Honest version: i don't promise dates. April moved fast because the customer base was small enough that one solo founder could keep the feedback loop tight. That's still the shape, and it's the reason the verify-helper pattern, the resolve-meta-key pattern, and the Cloudways investigation all shipped within a week of being reported.
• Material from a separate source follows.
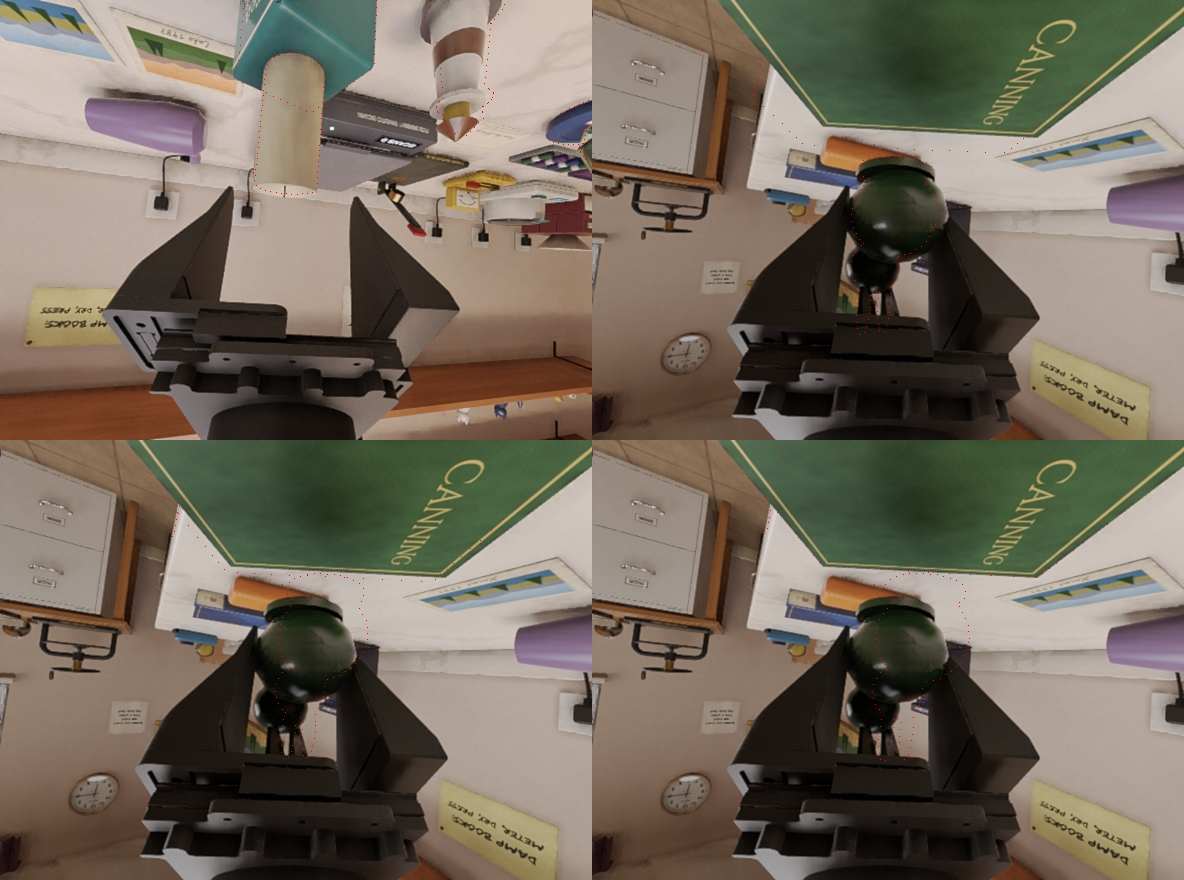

The things actually queued:

  • Spectra and Mosaic builder integrations (probably May, depending on what surfaces from current customer threads)
  • Elementor 4.0 atomic-element writes (waiting on a clearer path)
  • Beaver Builder content_field_map expansion (next release)
  • More demo screencasts on /demo/* for the other big builders
  • Backfilled docs for the Deep Intelligence drops, especially Oxygen and Breakdance, where the knowledge has shipped faster than the docs

If you've been waiting on a specific thing, or if you just hit a bug, the fastest way in is still word@respira.press or the Discord. The named threads above all started exactly that way.

Thanks for reading. Thanks for the bug reports. And thanks for trusting your sites to a piece of software that, six months ago, didn't exist.

— Mihai
Brașov, Romania
May 5, 2026


Building in public means showing the work, the bugs, and the customers who shaped both. If this dispatch was forwarded to you, subscribe to respira.love for the next one.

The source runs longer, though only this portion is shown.